Currently, the world is on the cusp of the technology-driven revolution in the genomics field. The rapid evolution of technological development in DNA sequencing offers researchers the capability to generate data that includes genetic patterns and variation of gene expression on an unprecedented scale.
According to the Eurofins Genomics blog, there is a chance that these technological developments may allow more accurate sequencing of human genomes to be a tool for clinicians and researchers.
This review basically covers all the emerging fields of the new technological developments in DNA sequencing and highlights the potential challenges and benefits of those technologies.
Technical Drivers
Some technical drivers influence how new products may develop and increase the accessibility of modern tools, leading to the increased number of actors who create biotech products.
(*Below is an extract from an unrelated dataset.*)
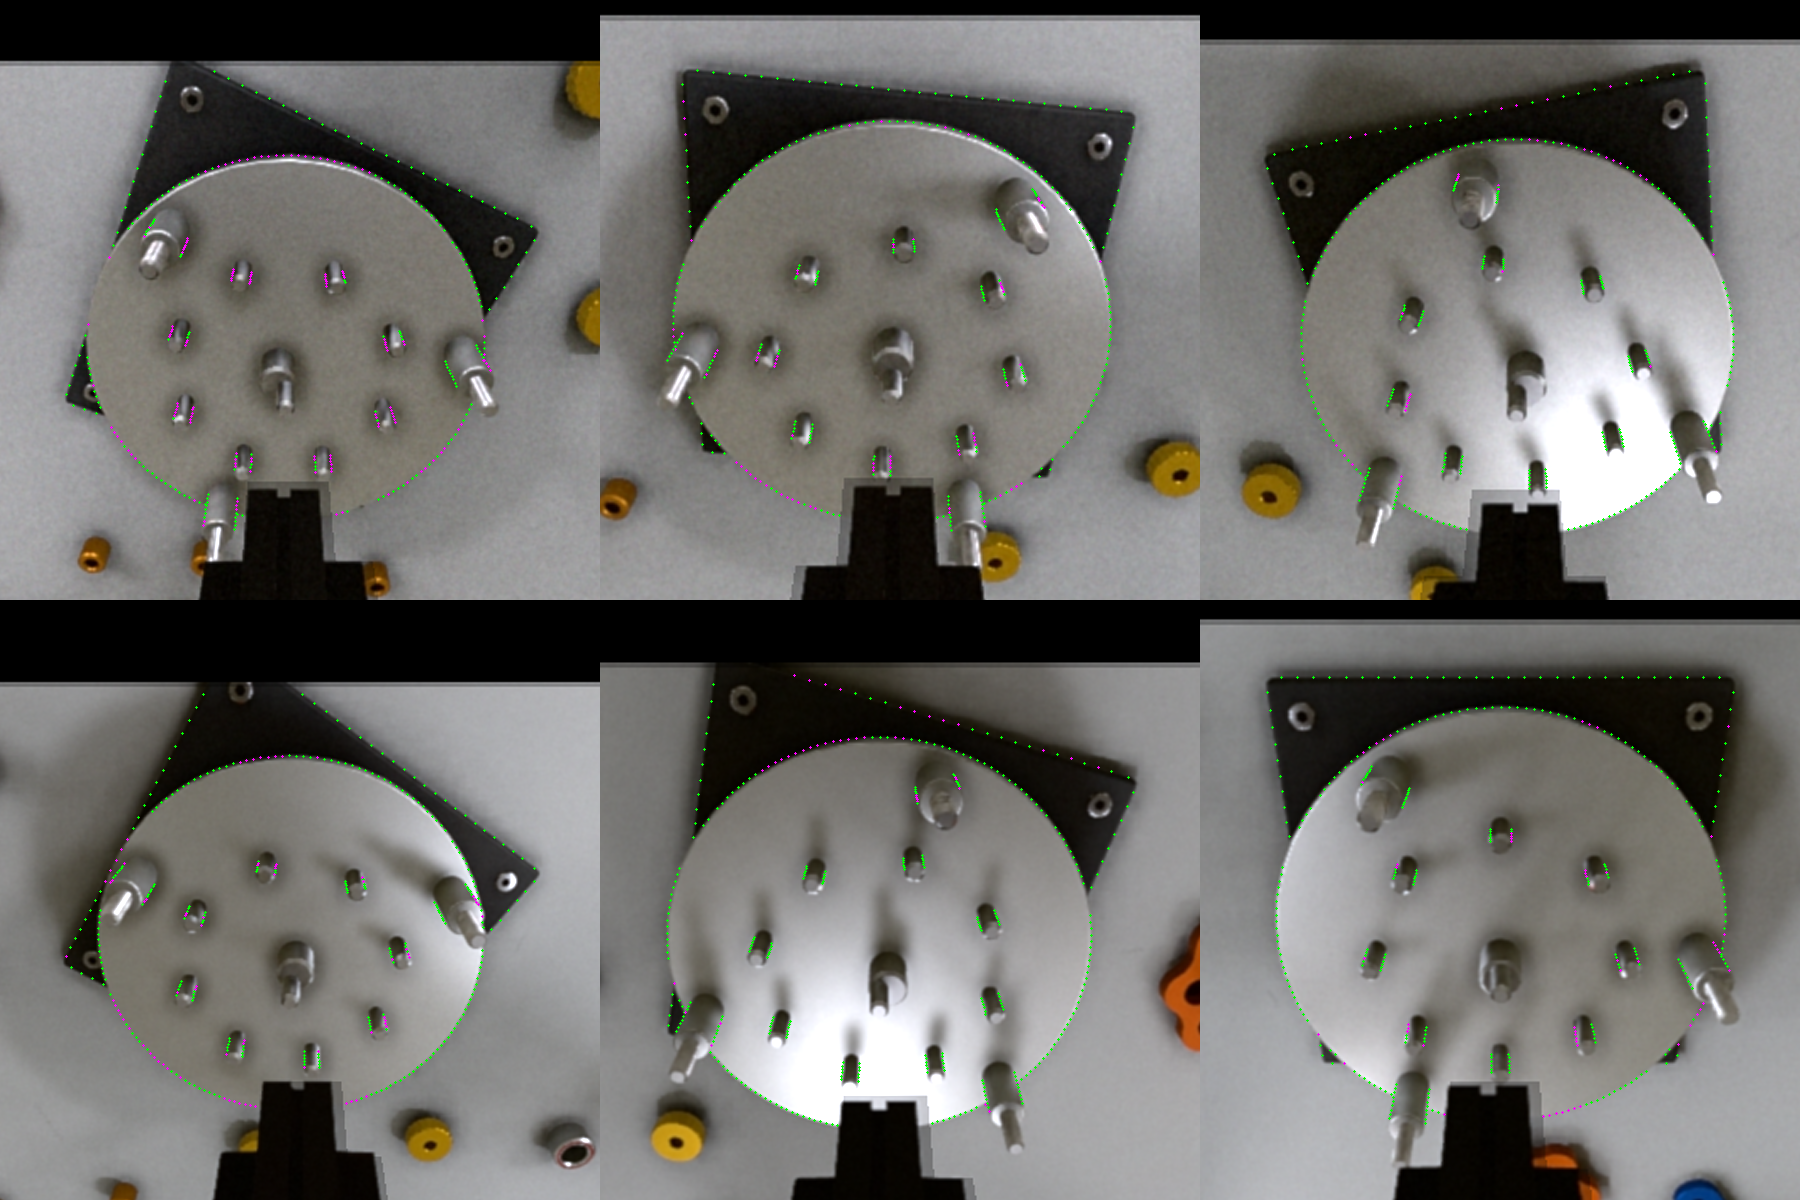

Among the key areas include increasing rapid design-built-test-learn cycles, standardization of the biological parts, and DNA:
- Sequencing
- Editing
- Synthesis
Recent Trends and Innovations
In the past ten years, techniques and technologies for rapid DNA sequencing have made some amazing strides. The inception of sequencing technologies, including tools and sensors, has opened up many research areas in treatment responses in animals, human diseases, and human biology.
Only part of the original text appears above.